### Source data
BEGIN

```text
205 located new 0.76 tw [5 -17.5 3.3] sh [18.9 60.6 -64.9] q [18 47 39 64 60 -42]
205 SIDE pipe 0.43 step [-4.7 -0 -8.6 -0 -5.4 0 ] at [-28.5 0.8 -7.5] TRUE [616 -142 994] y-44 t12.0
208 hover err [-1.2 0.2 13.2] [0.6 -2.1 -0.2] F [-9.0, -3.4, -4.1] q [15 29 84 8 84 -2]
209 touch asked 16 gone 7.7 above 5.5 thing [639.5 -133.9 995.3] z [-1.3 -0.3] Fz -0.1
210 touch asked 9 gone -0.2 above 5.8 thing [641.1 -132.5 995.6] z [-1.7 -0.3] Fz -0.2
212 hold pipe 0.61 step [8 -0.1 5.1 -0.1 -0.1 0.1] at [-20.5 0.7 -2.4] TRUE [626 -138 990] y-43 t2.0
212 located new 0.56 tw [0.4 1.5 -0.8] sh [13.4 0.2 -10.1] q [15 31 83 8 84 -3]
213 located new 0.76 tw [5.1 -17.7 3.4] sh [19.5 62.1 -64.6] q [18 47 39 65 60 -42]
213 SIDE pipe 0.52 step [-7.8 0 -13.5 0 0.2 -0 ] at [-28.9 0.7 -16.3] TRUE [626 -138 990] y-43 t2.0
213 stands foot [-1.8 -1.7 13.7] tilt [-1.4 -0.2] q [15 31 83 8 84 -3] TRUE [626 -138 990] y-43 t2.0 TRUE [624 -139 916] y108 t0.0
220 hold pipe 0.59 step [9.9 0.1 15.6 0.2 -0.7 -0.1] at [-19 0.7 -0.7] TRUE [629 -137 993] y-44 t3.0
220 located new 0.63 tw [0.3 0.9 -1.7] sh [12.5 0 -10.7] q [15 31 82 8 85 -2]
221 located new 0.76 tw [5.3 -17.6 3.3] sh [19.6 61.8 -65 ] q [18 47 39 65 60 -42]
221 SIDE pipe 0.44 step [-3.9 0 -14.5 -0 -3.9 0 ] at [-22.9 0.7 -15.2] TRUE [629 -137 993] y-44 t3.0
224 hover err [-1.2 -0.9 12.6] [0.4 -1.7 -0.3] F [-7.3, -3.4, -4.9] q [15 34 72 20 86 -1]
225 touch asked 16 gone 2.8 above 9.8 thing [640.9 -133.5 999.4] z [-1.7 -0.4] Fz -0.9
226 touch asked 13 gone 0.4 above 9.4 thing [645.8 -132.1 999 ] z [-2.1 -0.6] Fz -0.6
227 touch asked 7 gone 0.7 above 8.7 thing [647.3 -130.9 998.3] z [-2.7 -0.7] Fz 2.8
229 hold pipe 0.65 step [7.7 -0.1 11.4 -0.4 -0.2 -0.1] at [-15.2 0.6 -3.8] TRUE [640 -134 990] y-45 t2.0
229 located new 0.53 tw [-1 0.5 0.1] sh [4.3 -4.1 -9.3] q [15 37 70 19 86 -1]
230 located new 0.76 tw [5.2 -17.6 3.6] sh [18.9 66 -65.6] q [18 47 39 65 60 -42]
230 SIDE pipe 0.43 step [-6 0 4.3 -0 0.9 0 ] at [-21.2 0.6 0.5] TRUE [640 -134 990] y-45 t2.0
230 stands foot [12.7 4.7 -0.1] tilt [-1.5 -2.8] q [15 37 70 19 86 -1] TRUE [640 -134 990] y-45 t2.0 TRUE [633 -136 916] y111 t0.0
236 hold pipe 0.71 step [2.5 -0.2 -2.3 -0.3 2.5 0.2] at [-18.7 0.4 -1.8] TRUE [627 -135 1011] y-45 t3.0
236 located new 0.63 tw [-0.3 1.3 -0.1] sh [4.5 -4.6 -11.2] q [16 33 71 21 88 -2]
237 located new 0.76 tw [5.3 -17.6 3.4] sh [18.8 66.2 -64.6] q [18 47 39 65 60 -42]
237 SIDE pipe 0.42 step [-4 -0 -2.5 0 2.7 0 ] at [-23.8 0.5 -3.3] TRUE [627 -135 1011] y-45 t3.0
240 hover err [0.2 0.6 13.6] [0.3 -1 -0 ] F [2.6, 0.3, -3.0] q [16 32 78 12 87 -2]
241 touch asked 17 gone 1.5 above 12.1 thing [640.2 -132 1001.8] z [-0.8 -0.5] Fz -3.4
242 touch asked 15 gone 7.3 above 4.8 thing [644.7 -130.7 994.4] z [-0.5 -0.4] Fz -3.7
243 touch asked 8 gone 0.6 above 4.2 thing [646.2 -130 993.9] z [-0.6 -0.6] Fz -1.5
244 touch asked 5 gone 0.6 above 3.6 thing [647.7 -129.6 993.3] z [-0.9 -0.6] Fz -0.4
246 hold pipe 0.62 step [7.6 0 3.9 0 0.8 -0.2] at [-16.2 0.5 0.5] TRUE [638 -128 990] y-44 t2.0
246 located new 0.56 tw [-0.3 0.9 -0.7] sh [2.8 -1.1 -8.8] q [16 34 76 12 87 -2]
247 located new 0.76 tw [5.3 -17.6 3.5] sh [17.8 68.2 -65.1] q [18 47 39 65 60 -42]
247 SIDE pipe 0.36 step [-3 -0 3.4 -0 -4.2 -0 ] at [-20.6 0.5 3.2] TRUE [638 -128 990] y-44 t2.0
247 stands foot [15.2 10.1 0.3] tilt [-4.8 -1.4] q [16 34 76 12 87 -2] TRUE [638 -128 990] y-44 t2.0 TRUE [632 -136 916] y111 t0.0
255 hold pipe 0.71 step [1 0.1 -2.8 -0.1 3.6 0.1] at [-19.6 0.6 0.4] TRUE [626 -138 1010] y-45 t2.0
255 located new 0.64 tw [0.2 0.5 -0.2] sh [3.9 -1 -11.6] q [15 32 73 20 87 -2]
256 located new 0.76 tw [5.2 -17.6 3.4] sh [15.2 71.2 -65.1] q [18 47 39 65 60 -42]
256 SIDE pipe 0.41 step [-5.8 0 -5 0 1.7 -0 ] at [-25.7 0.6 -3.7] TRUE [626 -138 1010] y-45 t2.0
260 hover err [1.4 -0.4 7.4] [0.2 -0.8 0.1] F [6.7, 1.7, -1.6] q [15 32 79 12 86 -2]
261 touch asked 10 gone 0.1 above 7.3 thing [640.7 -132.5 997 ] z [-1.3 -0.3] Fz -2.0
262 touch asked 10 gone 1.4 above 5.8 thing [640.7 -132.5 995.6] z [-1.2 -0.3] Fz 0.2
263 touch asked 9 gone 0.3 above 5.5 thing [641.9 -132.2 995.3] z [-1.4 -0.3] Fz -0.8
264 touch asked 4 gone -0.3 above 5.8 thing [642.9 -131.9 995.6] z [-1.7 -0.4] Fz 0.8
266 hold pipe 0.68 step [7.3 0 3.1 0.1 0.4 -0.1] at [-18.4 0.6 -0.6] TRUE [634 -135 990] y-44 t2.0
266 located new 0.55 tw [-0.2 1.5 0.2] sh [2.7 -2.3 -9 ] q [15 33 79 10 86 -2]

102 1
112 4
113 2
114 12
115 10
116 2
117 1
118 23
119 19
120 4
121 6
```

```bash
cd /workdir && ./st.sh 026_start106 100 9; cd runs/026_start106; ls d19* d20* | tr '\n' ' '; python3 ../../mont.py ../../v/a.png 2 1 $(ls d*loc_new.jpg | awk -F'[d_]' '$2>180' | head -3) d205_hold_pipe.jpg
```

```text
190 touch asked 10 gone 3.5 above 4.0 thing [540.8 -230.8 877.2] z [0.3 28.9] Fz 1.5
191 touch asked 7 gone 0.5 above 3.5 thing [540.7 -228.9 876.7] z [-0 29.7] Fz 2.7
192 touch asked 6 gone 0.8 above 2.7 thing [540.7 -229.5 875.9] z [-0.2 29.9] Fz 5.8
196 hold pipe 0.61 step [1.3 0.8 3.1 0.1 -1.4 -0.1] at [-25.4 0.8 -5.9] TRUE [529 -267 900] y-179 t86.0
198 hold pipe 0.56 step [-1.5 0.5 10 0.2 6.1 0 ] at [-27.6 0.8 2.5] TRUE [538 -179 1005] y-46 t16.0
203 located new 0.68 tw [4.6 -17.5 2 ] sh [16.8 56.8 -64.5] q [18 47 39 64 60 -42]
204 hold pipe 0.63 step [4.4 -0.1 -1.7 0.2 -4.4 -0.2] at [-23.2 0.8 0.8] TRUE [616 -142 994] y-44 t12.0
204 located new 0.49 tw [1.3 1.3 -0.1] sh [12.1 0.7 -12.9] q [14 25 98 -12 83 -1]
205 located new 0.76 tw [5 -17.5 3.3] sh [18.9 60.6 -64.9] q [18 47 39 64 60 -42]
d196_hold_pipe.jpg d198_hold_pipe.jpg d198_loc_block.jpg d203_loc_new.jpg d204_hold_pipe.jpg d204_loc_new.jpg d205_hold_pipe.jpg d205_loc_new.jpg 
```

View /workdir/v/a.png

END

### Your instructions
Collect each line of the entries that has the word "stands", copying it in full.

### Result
213 stands foot [-1.8 -1.7 13.7] tilt [-1.4 -0.2] q [15 31 83 8 84 -3] TRUE [626 -138 990] y-43 t2.0 TRUE [624 -139 916] y108 t0.0
230 stands foot [12.7 4.7 -0.1] tilt [-1.5 -2.8] q [15 37 70 19 86 -1] TRUE [640 -134 990] y-45 t2.0 TRUE [633 -136 916] y111 t0.0
247 stands foot [15.2 10.1 0.3] tilt [-4.8 -1.4] q [16 34 76 12 87 -2] TRUE [638 -128 990] y-44 t2.0 TRUE [632 -136 916] y111 t0.0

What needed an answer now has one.